Nadira Ayu, seorang gadis muda yang berparas cantik. Tak pernah terbayangkan oleh Nadira, jika dirinya akan menjadi seorang istri diusianya yang masih begitu muda.
Lika liku serta permasalahan dalam hidupnya seolah telah berhasil membuatnya terlempar dari keluarganya sendiri. Hingga pada suatu hari, dengan tanpa sengaja, dirinya dipertemukan dengan seorang gadis kecil yang begitu cantik.
Dan alangkah terkejutnya Nadira, saat gadis kecil itu menginginkannya untuk menjadi sang mommy baginya. Namun sayang, daddy dari gadis kecil itu memandang dirinya dengan sebelah mata hanya karena ia berstatus sebagai seorang janda.
Karya ini diterbitkan atas izin NovelToon Yayuk Handayani, isi konten hanyalah pandangan pribadi pembuatnya, tidak mewakili NovelToon sendiri
Bekerja Di Kota
Selamat Membaca
🌿🌿🌿🌿🌿
Kendaraan yang berbentuk seperti balok itu masih terus berjalan melewati jalanan serta re rumahan yang banyak berdiri dan menghiasi pinggiran jalan yang telah dilalui.
Sepasang bola mata indahnya masih setia menatap tepian jalan dari balik kaca bening yang transparan itu. Ya, saat ini, Nadira sedang dalam perjalanan menuju ibu kota.
Dan sepanjang dirinya berada di dalam bus, ia hanya diam. Terlebih, pikirannya masih terngiang akan ucapan sang mama yang begitu melukai hatinya bahkan hingga sangat membiru.
" Ingat, jangan pernah kembali lagi ke sini, karena keberadaan mu di sini adalah beban untuk kami.

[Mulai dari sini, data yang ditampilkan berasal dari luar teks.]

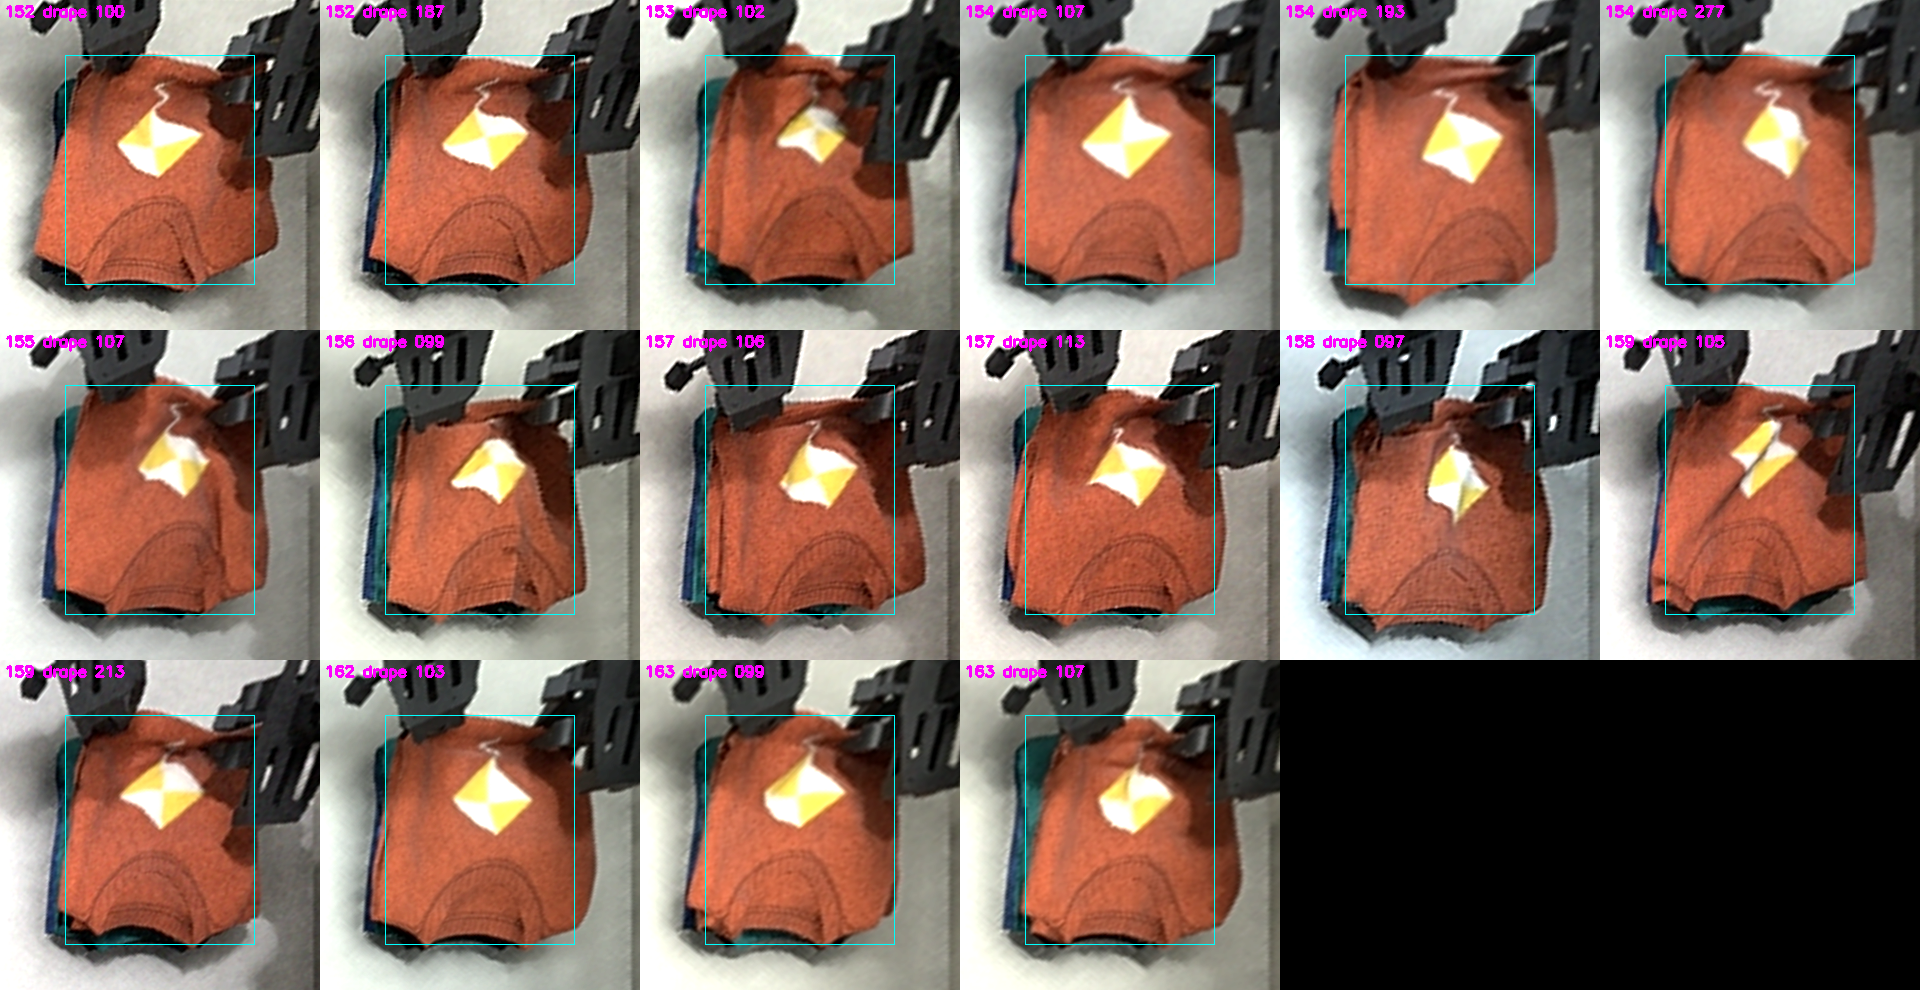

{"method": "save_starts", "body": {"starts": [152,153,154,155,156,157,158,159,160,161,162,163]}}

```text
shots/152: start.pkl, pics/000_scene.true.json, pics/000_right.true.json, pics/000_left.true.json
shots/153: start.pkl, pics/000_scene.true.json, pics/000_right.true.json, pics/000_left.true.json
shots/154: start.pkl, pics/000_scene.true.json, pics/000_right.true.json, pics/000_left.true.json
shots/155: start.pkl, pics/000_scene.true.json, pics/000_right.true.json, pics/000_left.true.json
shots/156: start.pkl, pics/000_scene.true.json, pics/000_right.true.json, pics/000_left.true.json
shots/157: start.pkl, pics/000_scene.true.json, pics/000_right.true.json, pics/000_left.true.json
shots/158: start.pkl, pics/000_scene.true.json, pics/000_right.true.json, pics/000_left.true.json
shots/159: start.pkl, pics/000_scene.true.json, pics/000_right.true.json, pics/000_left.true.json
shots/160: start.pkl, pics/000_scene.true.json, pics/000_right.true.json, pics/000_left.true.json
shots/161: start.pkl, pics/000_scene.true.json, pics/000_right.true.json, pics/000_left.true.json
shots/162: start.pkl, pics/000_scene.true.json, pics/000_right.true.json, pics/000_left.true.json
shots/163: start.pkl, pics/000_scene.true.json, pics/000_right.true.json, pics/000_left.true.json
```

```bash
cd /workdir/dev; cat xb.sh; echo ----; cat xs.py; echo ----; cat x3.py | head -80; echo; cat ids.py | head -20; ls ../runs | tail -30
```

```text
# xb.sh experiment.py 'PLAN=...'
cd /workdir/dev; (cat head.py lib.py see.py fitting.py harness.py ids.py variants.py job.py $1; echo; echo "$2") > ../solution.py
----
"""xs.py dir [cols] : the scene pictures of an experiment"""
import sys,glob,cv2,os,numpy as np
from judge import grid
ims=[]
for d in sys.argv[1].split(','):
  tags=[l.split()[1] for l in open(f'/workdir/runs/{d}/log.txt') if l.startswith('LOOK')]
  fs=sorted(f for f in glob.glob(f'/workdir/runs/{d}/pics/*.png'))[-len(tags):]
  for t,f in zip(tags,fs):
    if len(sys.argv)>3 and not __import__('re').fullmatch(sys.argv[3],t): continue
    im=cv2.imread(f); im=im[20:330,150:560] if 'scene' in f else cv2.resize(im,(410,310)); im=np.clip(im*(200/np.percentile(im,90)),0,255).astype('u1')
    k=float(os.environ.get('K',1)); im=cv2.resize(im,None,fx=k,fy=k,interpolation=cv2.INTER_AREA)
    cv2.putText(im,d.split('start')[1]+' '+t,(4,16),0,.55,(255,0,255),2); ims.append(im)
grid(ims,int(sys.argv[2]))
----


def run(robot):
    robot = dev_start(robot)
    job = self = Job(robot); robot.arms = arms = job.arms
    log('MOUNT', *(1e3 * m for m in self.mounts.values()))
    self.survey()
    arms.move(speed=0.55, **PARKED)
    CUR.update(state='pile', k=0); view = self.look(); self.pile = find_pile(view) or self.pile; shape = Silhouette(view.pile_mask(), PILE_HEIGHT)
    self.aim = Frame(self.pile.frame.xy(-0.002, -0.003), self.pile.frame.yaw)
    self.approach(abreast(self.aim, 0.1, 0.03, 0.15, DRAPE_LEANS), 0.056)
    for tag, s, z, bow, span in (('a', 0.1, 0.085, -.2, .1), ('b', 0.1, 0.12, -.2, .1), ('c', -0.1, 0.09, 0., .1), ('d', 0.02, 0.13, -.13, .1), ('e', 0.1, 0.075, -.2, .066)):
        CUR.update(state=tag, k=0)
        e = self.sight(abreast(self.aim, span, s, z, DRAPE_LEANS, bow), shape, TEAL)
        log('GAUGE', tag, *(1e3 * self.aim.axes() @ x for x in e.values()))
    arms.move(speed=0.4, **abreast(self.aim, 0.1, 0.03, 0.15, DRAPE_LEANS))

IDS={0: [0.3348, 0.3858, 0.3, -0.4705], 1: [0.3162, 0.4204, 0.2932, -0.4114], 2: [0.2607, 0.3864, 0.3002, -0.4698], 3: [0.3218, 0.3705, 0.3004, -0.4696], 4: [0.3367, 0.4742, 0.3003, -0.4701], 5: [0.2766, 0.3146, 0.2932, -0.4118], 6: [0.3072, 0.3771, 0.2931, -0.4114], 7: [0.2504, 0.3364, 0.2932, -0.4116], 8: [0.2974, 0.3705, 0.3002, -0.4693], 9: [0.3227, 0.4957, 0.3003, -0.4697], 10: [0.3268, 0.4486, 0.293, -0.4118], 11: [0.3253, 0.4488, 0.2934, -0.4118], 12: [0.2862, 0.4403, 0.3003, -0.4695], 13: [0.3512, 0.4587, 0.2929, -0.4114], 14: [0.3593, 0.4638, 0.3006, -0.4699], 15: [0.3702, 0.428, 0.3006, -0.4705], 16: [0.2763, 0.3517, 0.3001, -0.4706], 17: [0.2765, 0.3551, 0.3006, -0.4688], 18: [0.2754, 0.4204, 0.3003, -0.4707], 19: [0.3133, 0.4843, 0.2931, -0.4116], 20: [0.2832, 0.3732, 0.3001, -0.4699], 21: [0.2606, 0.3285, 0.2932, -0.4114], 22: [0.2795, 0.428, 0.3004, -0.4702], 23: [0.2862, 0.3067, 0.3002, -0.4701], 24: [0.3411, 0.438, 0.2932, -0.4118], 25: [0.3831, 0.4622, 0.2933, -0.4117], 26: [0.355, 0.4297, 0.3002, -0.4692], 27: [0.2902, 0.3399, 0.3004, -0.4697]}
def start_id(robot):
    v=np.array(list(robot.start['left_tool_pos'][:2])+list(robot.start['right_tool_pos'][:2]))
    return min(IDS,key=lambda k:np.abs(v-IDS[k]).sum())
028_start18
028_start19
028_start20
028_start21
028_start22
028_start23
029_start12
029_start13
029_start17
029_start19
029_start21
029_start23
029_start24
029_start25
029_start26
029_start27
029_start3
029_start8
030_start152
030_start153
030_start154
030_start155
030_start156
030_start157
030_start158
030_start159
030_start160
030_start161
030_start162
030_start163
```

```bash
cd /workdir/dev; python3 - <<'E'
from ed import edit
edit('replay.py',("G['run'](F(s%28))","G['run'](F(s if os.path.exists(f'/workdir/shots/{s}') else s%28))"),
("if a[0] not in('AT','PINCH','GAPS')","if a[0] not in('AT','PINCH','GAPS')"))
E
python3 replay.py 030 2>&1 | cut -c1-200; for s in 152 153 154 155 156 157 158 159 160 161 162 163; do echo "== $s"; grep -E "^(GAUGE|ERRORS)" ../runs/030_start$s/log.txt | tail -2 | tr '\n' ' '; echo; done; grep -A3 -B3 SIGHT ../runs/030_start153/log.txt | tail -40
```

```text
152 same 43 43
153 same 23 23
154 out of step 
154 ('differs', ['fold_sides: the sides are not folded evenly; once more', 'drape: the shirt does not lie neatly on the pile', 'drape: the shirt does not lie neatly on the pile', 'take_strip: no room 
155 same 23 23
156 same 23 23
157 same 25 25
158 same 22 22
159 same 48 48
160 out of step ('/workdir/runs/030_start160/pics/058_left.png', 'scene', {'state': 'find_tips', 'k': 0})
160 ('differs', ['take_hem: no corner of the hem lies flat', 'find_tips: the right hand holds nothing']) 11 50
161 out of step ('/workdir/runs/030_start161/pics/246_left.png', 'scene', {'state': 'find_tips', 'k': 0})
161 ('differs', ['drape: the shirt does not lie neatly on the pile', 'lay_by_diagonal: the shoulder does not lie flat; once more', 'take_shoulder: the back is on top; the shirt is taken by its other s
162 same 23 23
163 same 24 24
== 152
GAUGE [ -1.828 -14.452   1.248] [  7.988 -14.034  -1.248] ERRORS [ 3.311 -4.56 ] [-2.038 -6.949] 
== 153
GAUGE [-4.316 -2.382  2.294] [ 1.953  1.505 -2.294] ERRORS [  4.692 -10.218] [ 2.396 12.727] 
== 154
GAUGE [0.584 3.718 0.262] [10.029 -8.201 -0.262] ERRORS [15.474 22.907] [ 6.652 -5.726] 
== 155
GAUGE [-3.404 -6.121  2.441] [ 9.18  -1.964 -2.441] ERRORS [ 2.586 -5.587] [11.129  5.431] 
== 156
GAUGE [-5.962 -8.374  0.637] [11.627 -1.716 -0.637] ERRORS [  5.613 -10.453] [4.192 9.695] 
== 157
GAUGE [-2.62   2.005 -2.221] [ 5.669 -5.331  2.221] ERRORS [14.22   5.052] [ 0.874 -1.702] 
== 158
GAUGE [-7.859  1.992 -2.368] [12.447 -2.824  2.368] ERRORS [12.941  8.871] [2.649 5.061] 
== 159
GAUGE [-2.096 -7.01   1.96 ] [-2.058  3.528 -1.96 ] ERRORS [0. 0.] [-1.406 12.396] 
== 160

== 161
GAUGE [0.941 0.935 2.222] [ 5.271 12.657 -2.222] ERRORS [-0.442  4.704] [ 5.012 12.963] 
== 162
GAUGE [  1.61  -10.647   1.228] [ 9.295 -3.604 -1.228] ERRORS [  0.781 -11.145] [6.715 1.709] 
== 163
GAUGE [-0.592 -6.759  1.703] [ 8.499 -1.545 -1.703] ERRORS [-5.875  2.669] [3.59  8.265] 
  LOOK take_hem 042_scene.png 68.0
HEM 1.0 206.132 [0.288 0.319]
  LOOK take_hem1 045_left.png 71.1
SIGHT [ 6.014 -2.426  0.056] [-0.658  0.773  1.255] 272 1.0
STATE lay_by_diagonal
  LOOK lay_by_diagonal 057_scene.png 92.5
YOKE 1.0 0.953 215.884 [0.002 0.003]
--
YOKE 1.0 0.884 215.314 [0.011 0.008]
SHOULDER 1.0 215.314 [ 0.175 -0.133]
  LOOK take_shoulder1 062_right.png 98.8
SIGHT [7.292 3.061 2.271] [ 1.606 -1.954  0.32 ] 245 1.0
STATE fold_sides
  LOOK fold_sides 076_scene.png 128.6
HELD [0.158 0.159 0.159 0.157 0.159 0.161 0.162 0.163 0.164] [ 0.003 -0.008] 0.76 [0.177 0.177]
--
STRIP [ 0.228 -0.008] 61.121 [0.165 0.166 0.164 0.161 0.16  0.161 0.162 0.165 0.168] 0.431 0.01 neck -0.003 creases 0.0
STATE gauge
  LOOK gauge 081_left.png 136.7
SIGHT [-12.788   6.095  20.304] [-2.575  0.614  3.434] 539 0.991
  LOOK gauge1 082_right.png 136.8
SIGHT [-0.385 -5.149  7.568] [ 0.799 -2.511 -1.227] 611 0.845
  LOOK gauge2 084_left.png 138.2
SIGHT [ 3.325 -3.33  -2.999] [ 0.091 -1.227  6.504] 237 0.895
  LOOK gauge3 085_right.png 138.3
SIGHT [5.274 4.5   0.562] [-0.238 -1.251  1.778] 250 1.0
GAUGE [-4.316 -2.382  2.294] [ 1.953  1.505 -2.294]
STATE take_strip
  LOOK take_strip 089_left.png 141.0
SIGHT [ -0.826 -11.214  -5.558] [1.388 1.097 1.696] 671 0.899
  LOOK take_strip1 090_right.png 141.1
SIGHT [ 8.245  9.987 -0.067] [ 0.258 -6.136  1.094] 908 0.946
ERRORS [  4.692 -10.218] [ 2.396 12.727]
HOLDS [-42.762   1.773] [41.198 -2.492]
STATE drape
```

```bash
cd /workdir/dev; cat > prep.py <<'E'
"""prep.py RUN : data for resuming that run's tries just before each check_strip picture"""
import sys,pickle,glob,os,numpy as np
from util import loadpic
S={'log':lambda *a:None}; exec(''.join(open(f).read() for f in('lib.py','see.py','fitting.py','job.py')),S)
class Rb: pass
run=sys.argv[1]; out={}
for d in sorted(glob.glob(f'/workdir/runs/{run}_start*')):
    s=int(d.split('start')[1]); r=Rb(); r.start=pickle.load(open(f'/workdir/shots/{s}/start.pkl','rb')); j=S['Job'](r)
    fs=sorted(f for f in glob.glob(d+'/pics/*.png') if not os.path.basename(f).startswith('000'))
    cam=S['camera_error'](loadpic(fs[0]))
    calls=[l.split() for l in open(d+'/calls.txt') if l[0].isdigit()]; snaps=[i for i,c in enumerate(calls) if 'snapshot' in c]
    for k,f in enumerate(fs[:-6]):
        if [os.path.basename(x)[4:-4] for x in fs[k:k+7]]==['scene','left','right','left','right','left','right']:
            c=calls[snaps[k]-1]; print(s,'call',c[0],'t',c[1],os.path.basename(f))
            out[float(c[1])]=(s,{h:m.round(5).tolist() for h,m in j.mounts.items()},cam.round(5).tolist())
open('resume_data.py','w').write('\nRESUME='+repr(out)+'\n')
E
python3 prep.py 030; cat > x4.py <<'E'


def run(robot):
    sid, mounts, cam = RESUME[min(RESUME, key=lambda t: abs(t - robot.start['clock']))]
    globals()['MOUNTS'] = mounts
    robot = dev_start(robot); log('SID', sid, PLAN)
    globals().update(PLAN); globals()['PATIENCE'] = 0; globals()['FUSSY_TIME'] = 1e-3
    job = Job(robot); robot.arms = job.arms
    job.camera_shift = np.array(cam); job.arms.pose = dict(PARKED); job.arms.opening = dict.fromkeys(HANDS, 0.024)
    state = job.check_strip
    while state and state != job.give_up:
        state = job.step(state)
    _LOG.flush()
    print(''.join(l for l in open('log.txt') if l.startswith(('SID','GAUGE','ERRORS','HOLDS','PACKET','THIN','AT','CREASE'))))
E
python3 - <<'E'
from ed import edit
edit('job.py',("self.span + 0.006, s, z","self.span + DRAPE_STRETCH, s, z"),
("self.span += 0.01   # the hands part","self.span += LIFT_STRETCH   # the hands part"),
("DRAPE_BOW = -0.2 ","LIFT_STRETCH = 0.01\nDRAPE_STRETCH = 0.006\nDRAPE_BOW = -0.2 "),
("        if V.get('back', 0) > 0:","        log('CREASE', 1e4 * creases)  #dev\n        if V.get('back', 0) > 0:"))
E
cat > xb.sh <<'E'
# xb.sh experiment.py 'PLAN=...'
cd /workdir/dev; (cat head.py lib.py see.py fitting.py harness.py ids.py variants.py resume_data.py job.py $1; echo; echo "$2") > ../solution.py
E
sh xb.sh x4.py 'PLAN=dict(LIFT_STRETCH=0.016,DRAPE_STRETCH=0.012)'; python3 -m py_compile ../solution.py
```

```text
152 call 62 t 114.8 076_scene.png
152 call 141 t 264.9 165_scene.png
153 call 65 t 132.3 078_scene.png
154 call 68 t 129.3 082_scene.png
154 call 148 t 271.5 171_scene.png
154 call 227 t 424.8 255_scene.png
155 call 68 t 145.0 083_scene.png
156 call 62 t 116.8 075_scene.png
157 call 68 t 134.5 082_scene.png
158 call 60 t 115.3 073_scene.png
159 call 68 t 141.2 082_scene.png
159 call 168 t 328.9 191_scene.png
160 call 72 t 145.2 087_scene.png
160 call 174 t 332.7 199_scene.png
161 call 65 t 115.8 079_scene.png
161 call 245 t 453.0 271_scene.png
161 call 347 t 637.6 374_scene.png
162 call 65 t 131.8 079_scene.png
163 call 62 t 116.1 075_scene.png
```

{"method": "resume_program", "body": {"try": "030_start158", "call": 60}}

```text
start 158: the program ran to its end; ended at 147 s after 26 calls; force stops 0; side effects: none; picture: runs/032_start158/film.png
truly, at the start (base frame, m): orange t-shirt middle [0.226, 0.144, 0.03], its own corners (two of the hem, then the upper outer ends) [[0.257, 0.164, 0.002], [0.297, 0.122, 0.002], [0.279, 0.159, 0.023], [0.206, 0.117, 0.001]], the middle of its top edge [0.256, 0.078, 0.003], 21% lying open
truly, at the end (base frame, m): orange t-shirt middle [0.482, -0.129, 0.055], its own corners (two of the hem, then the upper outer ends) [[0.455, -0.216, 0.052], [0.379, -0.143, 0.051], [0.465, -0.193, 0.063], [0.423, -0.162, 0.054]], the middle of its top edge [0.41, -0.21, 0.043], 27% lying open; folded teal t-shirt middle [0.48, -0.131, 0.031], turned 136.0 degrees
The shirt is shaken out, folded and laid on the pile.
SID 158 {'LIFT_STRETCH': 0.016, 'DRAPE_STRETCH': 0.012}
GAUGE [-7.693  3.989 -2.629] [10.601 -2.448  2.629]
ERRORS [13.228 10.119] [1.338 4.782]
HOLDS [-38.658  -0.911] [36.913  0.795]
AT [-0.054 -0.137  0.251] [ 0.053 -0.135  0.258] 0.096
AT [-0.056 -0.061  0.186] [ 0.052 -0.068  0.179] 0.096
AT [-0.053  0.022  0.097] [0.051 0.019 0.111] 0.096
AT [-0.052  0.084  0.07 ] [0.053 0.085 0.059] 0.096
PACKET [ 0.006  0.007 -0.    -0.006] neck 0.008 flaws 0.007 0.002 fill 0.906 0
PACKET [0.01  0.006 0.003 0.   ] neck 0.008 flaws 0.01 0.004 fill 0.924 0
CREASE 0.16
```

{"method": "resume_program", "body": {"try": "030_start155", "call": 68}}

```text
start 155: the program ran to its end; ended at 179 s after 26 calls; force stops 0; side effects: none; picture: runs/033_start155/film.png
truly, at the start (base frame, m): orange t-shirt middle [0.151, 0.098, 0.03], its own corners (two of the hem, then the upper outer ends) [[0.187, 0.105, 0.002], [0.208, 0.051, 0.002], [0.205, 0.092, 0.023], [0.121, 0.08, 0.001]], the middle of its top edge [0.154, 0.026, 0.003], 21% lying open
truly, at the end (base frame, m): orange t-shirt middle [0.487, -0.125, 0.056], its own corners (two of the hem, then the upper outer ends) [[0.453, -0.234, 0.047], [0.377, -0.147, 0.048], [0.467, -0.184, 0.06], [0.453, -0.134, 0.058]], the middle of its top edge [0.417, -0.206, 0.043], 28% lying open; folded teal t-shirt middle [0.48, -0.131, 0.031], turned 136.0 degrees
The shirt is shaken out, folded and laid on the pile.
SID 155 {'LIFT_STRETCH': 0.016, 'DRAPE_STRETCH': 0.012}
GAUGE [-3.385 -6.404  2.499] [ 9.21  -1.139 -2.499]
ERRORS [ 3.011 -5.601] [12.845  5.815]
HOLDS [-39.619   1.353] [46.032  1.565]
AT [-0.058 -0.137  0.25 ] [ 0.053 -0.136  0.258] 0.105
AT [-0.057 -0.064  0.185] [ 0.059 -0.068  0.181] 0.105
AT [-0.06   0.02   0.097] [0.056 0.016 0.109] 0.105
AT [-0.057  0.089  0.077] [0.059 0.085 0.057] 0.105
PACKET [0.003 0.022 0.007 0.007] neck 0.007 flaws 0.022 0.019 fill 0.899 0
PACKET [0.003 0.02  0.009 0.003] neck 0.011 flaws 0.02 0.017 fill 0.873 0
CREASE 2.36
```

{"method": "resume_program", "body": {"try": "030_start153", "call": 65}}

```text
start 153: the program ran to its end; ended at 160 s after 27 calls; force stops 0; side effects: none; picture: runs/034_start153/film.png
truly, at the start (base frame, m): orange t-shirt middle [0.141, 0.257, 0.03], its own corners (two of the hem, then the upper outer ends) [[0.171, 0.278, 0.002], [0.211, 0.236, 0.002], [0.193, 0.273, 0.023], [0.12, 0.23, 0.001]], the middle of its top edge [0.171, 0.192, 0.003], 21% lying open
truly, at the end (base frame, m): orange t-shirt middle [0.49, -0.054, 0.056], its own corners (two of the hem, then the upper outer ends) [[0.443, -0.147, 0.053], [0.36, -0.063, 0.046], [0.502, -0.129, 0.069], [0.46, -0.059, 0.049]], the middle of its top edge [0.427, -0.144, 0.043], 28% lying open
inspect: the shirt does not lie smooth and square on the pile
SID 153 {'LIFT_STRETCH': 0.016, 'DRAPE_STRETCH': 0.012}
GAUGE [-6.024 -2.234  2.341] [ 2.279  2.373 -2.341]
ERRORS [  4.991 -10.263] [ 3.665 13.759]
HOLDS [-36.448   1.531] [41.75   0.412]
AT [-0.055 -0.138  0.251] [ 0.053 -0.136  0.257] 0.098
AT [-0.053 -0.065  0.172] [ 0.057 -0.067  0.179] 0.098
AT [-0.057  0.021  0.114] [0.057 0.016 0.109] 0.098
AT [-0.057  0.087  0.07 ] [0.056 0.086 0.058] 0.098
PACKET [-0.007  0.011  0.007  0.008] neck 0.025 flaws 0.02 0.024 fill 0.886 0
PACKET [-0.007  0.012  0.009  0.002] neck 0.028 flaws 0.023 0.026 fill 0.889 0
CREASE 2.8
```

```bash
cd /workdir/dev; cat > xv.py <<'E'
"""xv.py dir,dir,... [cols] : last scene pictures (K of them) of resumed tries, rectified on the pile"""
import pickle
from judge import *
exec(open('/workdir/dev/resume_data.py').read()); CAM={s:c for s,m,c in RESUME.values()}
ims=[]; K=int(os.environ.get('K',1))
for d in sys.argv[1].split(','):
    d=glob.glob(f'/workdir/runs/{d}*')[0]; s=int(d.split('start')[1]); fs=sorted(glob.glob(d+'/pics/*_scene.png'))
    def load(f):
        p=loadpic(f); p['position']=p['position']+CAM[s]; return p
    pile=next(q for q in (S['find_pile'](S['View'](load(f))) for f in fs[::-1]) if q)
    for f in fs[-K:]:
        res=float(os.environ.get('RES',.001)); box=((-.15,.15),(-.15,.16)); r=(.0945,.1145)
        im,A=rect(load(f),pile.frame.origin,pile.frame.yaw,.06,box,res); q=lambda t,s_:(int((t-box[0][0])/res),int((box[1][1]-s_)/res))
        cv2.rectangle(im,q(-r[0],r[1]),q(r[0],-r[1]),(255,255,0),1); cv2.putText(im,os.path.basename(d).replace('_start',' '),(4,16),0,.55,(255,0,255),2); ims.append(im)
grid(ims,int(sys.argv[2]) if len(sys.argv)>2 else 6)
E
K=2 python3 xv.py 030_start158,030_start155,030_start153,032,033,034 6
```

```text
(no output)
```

Jadi, pergilah entah kemana terserah kamu, yang penting, kamu jangan kembali lagi ke rumah ini ".
Itulah kalimat terakhir yang telah di ke camkan oleh mamanya sendiri, sebuah kalimat yang begitu tak pantas di ucapkan pada anaknya sendiri, sebelum dirinya benar - benar melangkah keluar dan pergi dari rumahnya.
Mengingat akan perlakuan keluarga nya sendiri, sangat membuat hati Nadira menjadi semakin sesak. Hidup dengan keluarga nya bertahun - tahun, sepanjang dirinya dibesarkan, Nadira sangatlah kurang mendapatkan kasih sayang. Andai jika boleh memilih, lebih baik dirinya dilahirkan dari keluarga yang begitu sangat sederhana namun bisa memberikan kasih sayang yang cukup untuknya.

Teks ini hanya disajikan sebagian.